The price of international benchmark Brent crude is set to climb to $70 a barrel in the third quarter of next year based on Friday's decision in which OPEC and its allies agreed to curb oil production by 1.2 million barrels per day (bpd), according to an expert on Monday.
“A production cut of 1.2 million bpd would tighten the oil market by the third quarter of 2019 and cause prices to rise back above $70 per barrel for Brent," Ann-Louise Hittle, vice president of macro oils at Wood Mackenzie, said in a note.
To balance the global oil market and push crude prices higher, the 15-member OPEC agreed Friday to trim its output by a total of 800,000 bpd.

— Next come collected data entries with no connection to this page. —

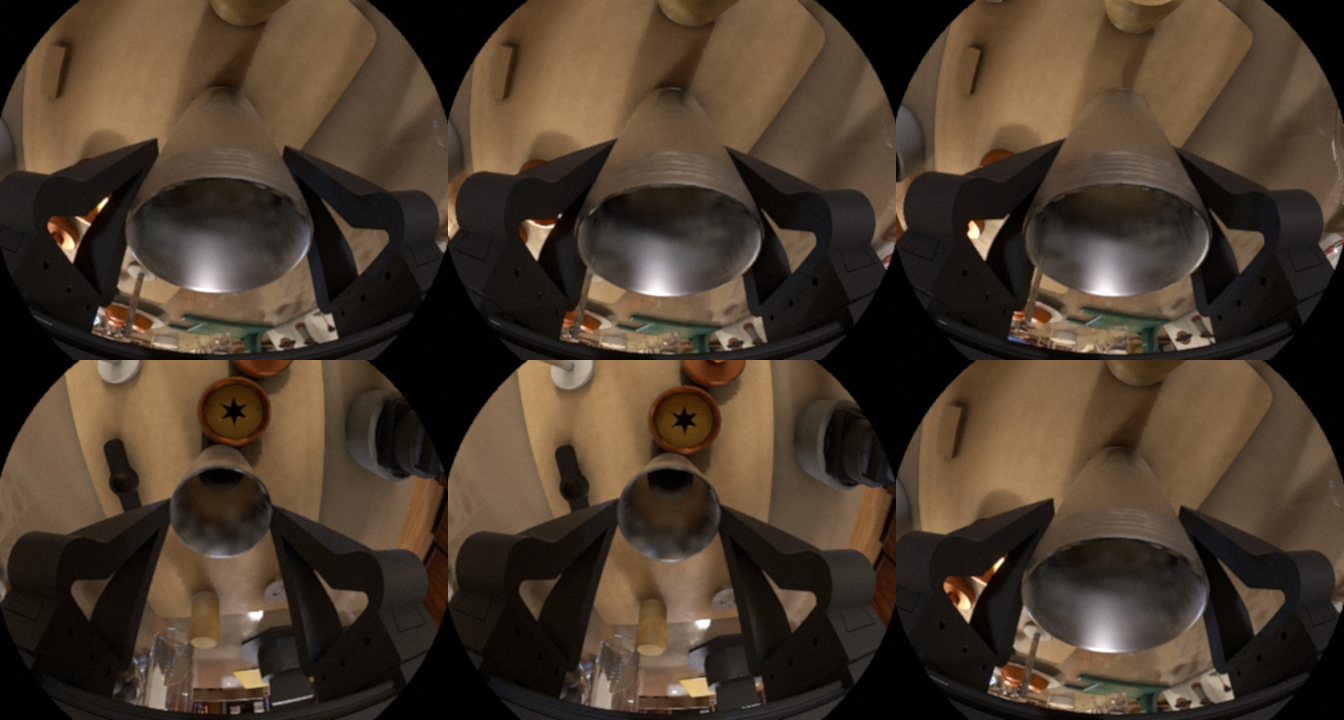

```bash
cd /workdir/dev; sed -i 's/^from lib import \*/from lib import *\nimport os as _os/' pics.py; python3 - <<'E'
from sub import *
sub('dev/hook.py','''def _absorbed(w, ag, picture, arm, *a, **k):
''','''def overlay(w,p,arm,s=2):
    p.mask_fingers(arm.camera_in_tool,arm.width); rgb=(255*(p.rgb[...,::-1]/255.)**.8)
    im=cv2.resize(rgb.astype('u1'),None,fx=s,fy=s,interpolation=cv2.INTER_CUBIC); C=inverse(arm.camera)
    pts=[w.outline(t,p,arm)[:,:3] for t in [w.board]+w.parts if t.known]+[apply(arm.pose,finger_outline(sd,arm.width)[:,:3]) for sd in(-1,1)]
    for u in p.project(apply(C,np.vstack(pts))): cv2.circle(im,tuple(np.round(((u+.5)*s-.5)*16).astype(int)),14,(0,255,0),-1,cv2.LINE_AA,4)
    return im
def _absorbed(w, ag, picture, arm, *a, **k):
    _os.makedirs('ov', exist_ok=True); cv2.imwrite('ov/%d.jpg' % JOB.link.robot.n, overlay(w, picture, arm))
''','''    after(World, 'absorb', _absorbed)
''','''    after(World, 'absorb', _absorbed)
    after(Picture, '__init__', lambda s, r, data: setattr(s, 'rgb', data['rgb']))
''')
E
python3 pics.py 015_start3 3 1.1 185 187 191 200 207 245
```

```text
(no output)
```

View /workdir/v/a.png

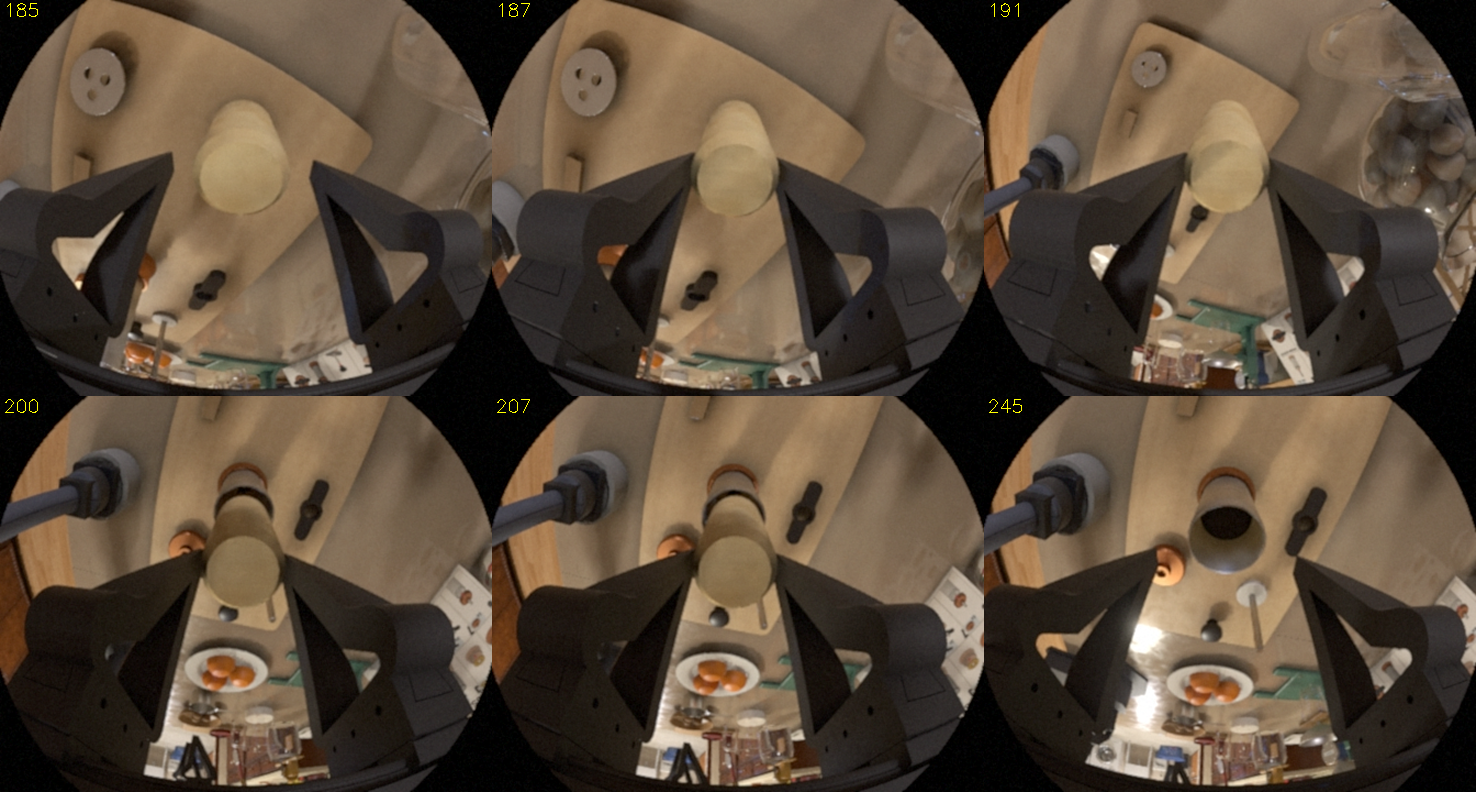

Non-OPEC oil producing countries, which include Russia and nine other nations, will cut their total production by 400,000 bpd to contribute to the deal, whose implementation will begin on Jan. 1 for six months.
- Saudis' long-term goal
Prior to the OPEC meeting, there was much speculation as to whether Saudi Arabia would give in to pressure from U.S. President Donald Trump who thanked the kingdom on Nov. 21 for keeping prices low, and affirmed his support of Saudi Arabia despite the kingdom’s admission it murdered journalist Jamal Khashoggi.
OPEC's biggest and most influential producer, however, decided Friday to carry most of the burden for the organization by lowering its production by 500,000 bpd.
“Saudi Arabia has a long-term goal of managing the oil market to avoid the sharp falls and spikes which hurt demand and the ability of the industry to develop supply," Hittle said.
"On top of this, Saudi Arabia also needs higher oil revenues to fund domestic Saudi spending," she added.
Caroline Bain, chief commodities economist at London-based Capital Economics, said in a note "... with Saudi Arabia taking the lead in the cuts, we do expect production to fall."
"What’s more, we could see persistent involuntary declines in output in Iran and Venezuela," she added.
Due to U.S. sanctions on Iranian exports, Tehran requested that OPEC exempt Iran from the production cut deal. Iran's request was granted along with Venezuela and Libya.
Russia, the biggest oil producer among non-OPEC, will curb its production by around 228,000 bpd, 2 percent of its 11.4 million bpd production level in October, Energy Minister Alexander Novak confirmed Friday.
Bain said output cuts of OPEC and its allies would remove most of the excess crude supply in the global oil market, but added "Russian output has soared recently and will remain at a high level even after the cut."
-U.S. oil on the rise
Although the two heavyweights Saudi Arabia and Russia will curb their output with OPEC and non-OPEC, the world's biggest crude producer U.S. is set to continue to pump oil at a record high level.
Crude production in the U.S. climbed to an all-time high of 11.7 million bpd in mid-November and has stayed at that level since then.
With U.S. production poised to increase further, this could increase the glut of supply in the global oil market once again and push prices lower.
"... We expect a year-on-year increase of 2.4 million bpd in non-OPEC production as U.S. supply continues to gain sharply," Hittle said.
“That compares to our forecast for oil demand to increase by just 1.1 million bpd in 2019, leaving little room for a significant increase in OPEC production next year," she added.
-Weak demand on horizon
Global demand for crude oil faces the risk of a decline next year due to a lower forecast for global economic growth.
The International Monetary Fund on Oct. 8 lowered its forecast for global economic growth for 2019 to 3.7 percent, from its earlier estimate of 3.9 percent in April.
"We continue to expect that slower economic growth will weigh on oil demand next year, which coupled with rapid growth in U.S. production, will put renewed downward pressure on prices," Bain concluded.